Zudem ist zu beobachten, dass der Ausdruck τῶν ἐν τῷ Ἀρσινοΐτῃ ἀνδρῶν Ἑλλήνων nur für das Jahr 133 n. Chr. in Verbindung mit dem Begriff ἄ. vorkommt. Zuvor (ab 128 n. Chr.) findet sich der Ausdruck im Zusammenhang mit der Zahlenangabe 6475 dieses Zusammenschlusses von Griechen bzw. den Verweis auf diese, vgl. SB XVI 12345, 7; BGU XIII 2220, 5; P.Mil.Vogl. I 26, 4. Später (ab 147 n. Chr.) findet sich der Ausdruck nur noch in Verbindung mit κάτοικος, vgl. P.Rain.Cent. 60, 4 und SB IV 7393, 3. Dieser Befund spricht für Kühns Überlegung, dass gerade die ersten Bürger von Antinoopolis auf ihre Herkunft verwiesen (s. u. LITERATUR). Überdies nahmen diese Hellenen im Arsinoites wohl eine Sonderstellung ein: Nach Plaumann waren sie „die Elite des wirklichen Griechentums“ (s. u. LITERATUR). Dies taten sie nicht nur durch den Ausdruck τῶν ἐν τῷ Ἀρσινοΐτῃ ἀνδρῶν Ἑλλήνων kund, sondern eben auch durch das Wort ἄ., welches zwar nicht mehr auf eine Mutterstadt zurückverwies, jedoch auf die feste Gruppe der im Arsinoites lebenden Griechen. Auf ähnliche Weise ist demnach auch der in Preisigkes FWB zu ἄ angeführte Beleg Chr.Wilck. 31, 6 zu interpretieren: Anubion, Bürger vom Memphis, hat einen gleichnamigen Vater, der freilich ebenfalls Memphit war, aber auch noch als ἄ. von Heliopolis bezeichnet wird, d.h. als einer, der fern von seiner Heimatstadt Heliopolis wohnt. Im gleichen Satz findet sich für den Sohn die Information, er sei zudem ein ἀπὸ γυμνασίο(υ): nach Wilcken ein Terminus technicus zur römischen Kaiserzeit für Leute (inkl. deren Familien), die das Gymnasium besucht und dadurch eine privilegierte Klasse dargestellt haben (s. u. LITERATUR). Anubion hatte folglich das Bürgerrecht von Memphis und das Privileg eines ἀπὸ γυμνασίου. In diesem Zusammenhang ist wohl auch die Erwähnung, dass der Vater ein ἄ. war, zu sehen. So versteht sich auch, dass in P.Oxy. IV 719, 2, 9, 11 ein gewisser Didymos ebenfalls erwähnt, dass er ein ἄ. von Heliopolis ist, auch wenn er ein Grundstück im Oxyrhynchites erwirbt. Wenn ἄ. demnach als ‚Siedler‘ übersetzt wird, ist der Verweis auf den Herkunftsort impliziert, wie es auch bereits Pape und Schenkl (s.o.) durch ihre Übersetzungsvorschläge für ἄ. taten. Dies legen die ἄ. belegenden Papyri mit expliziten Herkunftsangaben nahe, wobei es weniger darum geht, durch sie eine Heimatverbundenheit auszudrücken, sondern vielmehr um Privilegien, die diese Herkunft mit sich brachte.

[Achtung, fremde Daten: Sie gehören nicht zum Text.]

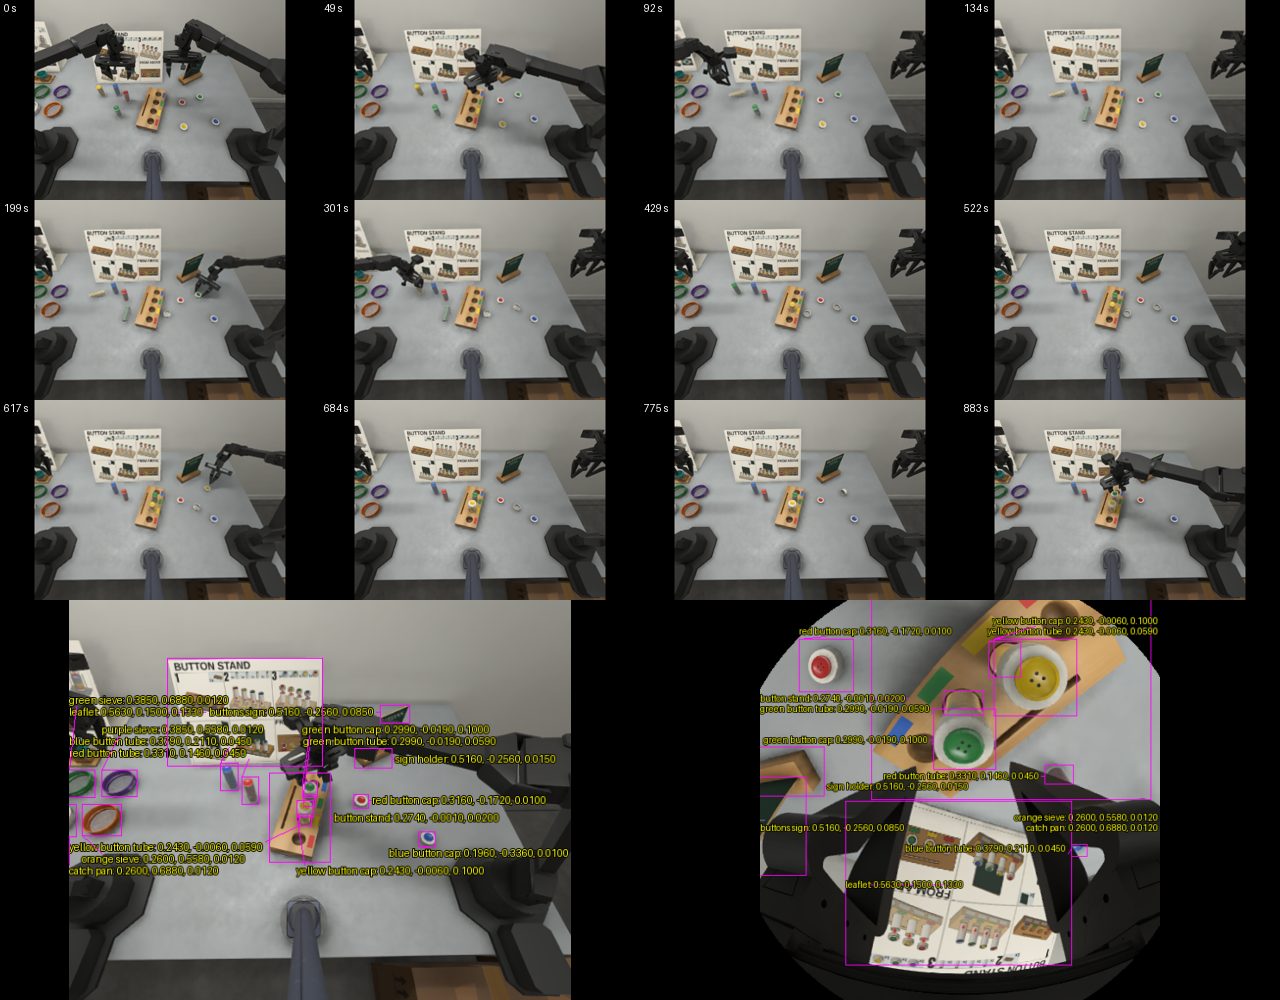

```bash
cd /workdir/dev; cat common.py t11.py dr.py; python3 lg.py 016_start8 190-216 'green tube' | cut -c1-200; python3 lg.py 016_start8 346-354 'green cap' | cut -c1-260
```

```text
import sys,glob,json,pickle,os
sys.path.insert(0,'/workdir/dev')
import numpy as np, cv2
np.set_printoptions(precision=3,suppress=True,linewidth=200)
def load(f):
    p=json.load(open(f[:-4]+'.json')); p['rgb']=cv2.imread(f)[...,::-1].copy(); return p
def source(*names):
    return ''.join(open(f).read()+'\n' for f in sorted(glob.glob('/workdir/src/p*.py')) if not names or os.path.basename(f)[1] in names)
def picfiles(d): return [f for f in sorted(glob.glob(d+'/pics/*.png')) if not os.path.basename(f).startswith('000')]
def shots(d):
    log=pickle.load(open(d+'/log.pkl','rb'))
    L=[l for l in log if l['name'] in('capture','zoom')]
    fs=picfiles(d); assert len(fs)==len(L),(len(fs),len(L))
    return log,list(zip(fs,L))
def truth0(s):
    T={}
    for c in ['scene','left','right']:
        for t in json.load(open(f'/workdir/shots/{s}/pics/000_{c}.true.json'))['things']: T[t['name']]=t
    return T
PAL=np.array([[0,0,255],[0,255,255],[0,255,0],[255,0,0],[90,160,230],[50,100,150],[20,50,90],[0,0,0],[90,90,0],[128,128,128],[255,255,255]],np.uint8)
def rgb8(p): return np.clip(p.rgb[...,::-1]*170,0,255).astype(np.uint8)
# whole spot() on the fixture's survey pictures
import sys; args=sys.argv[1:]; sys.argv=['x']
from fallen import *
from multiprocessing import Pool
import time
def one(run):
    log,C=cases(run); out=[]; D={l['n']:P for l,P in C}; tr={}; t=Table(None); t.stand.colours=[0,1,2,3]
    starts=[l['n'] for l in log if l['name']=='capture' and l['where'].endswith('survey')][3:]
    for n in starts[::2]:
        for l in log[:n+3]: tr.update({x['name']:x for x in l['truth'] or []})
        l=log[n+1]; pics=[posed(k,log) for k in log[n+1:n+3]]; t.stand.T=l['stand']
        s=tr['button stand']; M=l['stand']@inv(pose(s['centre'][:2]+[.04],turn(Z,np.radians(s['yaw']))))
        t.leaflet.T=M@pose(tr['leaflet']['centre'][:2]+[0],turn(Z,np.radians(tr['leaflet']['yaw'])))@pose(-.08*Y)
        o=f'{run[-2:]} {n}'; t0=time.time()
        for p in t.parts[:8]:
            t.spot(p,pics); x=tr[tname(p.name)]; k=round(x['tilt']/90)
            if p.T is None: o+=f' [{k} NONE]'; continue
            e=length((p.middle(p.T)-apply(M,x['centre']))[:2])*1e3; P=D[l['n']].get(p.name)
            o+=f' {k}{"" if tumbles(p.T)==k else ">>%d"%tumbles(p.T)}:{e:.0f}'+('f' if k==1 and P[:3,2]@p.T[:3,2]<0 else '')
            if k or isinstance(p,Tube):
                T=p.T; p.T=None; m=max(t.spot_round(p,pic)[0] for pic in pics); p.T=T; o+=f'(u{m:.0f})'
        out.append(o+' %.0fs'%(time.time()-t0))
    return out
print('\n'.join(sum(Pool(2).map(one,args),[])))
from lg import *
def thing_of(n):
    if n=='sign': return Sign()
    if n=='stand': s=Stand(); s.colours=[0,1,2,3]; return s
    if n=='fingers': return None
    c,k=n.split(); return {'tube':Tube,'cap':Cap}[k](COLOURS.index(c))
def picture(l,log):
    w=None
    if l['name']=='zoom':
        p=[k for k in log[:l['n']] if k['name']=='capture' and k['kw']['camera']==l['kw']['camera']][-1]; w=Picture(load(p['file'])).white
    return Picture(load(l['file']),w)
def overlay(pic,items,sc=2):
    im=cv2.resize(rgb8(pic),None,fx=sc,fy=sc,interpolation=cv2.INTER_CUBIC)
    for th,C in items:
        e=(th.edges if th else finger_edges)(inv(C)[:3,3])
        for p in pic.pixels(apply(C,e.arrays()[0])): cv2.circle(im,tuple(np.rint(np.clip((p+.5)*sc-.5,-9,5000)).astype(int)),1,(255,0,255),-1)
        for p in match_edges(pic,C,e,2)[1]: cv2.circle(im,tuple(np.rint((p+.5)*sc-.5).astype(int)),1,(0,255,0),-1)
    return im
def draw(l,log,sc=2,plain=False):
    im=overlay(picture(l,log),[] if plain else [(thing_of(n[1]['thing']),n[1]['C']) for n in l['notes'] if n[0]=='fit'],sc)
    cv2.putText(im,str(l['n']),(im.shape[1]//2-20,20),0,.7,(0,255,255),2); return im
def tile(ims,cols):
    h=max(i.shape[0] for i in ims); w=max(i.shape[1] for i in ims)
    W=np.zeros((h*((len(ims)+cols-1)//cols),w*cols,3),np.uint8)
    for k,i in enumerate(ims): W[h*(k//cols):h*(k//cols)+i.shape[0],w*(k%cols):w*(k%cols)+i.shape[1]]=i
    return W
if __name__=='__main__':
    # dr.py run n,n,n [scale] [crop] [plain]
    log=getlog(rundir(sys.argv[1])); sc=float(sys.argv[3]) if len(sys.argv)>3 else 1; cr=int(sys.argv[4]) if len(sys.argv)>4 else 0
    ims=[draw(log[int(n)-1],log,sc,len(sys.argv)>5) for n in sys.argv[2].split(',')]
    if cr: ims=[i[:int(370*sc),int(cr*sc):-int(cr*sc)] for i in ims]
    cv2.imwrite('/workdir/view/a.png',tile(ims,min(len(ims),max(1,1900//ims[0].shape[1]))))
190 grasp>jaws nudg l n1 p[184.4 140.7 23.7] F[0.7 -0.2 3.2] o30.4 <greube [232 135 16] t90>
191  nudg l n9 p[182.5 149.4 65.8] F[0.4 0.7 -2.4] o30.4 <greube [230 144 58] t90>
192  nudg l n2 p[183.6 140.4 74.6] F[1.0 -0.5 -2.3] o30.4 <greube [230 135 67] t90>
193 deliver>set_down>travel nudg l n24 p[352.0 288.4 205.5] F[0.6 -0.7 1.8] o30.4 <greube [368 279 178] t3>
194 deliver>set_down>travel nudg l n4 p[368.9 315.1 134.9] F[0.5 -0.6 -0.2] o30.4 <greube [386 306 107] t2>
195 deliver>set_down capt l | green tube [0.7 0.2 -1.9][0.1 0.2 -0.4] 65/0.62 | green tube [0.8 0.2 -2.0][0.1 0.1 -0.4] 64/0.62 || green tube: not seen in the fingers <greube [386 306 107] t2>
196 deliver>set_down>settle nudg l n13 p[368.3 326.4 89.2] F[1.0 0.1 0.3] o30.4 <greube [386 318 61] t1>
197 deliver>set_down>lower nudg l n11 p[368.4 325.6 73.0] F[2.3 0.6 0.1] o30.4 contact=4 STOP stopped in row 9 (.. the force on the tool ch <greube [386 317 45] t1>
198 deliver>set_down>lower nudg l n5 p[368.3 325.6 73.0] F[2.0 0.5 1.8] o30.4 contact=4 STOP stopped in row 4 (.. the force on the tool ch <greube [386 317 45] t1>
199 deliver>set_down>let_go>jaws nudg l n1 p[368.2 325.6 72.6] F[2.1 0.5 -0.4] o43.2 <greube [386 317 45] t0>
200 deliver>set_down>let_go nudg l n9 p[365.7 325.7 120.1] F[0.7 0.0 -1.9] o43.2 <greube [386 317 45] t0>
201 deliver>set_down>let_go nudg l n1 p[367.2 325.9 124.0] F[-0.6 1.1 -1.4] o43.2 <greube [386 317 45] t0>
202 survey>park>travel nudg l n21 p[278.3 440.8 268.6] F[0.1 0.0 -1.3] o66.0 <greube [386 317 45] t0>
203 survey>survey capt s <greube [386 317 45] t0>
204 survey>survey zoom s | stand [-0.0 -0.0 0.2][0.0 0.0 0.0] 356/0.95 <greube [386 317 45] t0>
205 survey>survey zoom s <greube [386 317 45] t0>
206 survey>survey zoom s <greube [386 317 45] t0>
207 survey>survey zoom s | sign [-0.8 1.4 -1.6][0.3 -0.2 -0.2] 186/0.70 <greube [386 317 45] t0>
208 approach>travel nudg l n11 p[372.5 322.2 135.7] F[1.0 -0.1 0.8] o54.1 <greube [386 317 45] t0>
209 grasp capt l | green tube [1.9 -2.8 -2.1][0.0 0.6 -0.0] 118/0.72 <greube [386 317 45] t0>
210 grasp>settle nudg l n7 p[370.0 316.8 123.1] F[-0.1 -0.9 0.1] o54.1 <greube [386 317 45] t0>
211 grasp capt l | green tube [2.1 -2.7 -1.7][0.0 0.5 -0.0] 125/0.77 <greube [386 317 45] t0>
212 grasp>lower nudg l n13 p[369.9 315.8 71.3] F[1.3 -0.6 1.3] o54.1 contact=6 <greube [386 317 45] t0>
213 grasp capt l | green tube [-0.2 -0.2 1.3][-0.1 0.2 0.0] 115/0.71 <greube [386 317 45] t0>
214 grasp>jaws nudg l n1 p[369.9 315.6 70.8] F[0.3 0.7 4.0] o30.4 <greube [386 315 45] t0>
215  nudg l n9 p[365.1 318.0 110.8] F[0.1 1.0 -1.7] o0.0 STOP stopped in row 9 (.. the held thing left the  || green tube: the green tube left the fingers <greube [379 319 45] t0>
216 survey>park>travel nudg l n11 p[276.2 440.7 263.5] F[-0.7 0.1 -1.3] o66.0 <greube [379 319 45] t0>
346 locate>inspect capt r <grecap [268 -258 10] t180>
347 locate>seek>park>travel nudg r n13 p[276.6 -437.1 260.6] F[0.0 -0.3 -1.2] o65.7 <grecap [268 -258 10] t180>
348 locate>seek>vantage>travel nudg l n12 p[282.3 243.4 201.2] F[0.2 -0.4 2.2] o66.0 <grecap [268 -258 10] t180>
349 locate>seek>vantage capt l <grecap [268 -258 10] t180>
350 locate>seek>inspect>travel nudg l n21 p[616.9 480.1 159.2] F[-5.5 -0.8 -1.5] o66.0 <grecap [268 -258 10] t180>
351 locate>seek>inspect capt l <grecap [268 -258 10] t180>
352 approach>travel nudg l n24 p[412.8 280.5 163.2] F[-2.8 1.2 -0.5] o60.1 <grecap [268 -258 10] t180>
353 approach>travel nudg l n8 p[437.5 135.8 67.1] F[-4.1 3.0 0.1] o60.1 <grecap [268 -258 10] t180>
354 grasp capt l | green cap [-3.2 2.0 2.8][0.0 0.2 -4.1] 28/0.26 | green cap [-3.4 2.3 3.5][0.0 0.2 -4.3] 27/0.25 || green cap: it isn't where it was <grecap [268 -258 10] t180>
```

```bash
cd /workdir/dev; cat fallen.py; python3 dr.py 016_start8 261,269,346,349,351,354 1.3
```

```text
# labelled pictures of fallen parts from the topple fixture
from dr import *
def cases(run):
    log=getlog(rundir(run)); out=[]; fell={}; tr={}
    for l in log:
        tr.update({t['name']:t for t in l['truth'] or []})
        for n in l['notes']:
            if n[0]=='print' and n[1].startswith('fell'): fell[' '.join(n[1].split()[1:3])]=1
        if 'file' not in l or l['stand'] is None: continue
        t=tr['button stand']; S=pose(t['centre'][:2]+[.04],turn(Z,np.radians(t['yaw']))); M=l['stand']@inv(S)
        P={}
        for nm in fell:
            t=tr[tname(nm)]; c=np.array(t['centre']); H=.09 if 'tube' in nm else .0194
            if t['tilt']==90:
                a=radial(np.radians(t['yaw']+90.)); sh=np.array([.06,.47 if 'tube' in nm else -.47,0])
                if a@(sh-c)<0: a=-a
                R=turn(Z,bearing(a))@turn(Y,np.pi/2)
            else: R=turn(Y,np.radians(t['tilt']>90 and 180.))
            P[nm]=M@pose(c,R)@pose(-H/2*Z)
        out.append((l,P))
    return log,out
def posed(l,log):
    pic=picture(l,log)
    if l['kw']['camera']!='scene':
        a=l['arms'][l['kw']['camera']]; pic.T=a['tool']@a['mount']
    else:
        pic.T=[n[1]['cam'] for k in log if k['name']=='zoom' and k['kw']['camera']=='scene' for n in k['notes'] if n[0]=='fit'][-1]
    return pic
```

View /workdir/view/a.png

Adrados, R., DGE, Bd. 1, S. 418 s.v. (Link zur online-Version). Bell, H., L. Mitteis und U. Wilcken: Grundzüge und Chrestomathie der Papyruskunde, Klio 13, 1913, hier: 492f. Kühn, E., Antinoopolis, Göttingen 1913, hier: 88. Pape, W., WB, Bd. I, S. 304 s.v. (Link zur online-Version). P.Fam.Tebt. 29, Komm. zu Z. 51, S. 120. P.Fam.Tebt. 30, Komm. zu Z. 3, S. 122. Plaumann, G., Die ἐν Ἀρσινοíτῃ ἄνδρες Ἕλληνες 6475, APF 6, 1920, hier: 182. Preisigke, F., WB Bd. 1, Sp. 179 s.v. Rhodes, P., DNP, Bd. 4, Sp.1 s.v. Epoikia. Schenkl, K., WB, S.468 s.v. Kolonist. Wilcken, U., Grundzüge und Chrestomathie der Papyruskunde, Bd. 1, Teil 1, Leipzig-Berlin 1912, hier: 53, 61f. u. 144.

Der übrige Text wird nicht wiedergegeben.